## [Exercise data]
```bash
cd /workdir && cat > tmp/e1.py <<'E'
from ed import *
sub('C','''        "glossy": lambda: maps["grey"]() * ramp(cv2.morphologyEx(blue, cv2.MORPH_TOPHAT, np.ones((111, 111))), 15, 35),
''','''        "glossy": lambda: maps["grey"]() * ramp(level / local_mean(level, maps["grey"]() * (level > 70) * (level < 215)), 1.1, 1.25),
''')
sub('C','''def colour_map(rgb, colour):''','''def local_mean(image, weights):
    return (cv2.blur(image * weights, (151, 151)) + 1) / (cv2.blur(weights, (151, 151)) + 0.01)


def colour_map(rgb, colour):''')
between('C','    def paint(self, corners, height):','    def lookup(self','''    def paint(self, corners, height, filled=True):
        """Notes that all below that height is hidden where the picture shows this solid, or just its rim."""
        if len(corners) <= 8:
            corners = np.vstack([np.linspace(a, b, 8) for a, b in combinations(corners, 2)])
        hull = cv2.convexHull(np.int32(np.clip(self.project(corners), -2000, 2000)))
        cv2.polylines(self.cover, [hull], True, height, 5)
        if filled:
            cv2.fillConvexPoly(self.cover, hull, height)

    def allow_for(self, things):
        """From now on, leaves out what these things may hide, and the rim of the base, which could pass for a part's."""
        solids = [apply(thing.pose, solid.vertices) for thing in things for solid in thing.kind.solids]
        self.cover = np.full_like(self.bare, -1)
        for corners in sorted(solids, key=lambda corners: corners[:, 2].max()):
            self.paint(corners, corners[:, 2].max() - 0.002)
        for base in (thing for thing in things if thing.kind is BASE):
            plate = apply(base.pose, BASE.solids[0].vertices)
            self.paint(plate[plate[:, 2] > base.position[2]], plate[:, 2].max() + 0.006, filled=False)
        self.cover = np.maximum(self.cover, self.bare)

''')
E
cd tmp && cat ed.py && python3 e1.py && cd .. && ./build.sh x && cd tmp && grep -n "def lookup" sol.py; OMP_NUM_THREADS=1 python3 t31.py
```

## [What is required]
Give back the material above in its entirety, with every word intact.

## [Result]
```bash
cd /workdir && cat > tmp/e1.py <<'E'
from ed import *
sub('C','''        "glossy": lambda: maps["grey"]() * ramp(cv2.morphologyEx(blue, cv2.MORPH_TOPHAT, np.ones((111, 111))), 15, 35),
''','''        "glossy": lambda: maps["grey"]() * ramp(level / local_mean(level, maps["grey"]() * (level > 70) * (level < 215)), 1.1, 1.25),
''')
sub('C','''def colour_map(rgb, colour):''','''def local_mean(image, weights):
    return (cv2.blur(image * weights, (151, 151)) + 1) / (cv2.blur(weights, (151, 151)) + 0.01)


def colour_map(rgb, colour):''')
between('C','    def paint(self, corners, height):','    def lookup(self','''    def paint(self, corners, height, filled=True):
        """Notes that all below that height is hidden where the picture shows this solid, or just its rim."""
        if len(corners) <= 8:
            corners = np.vstack([np.linspace(a, b, 8) for a, b in combinations(corners, 2)])
        hull = cv2.convexHull(np.int32(np.clip(self.project(corners), -2000, 2000)))
        cv2.polylines(self.cover, [hull], True, height, 5)
        if filled:
            cv2.fillConvexPoly(self.cover, hull, height)

    def allow_for(self, things):
        """From now on, leaves out what these things may hide, and the rim of the base, which could pass for a part's."""
        solids = [apply(thing.pose, solid.vertices) for thing in things for solid in thing.kind.solids]
        self.cover = np.full_like(self.bare, -1)
        for corners in sorted(solids, key=lambda corners: corners[:, 2].max()):
            self.paint(corners, corners[:, 2].max() - 0.002)
        for base in (thing for thing in things if thing.kind is BASE):
            plate = apply(base.pose, BASE.solids[0].vertices)
            self.paint(plate[plate[:, 2] > base.position[2]], plate[:, 2].max() + 0.006, filled=False)
        self.cover = np.maximum(self.cover, self.bare)

''')
E
cd tmp && cat ed.py && python3 e1.py && cd .. && ./build.sh x && cd tmp && grep -n "def lookup" sol.py; OMP_NUM_THREADS=1 python3 t31.py
```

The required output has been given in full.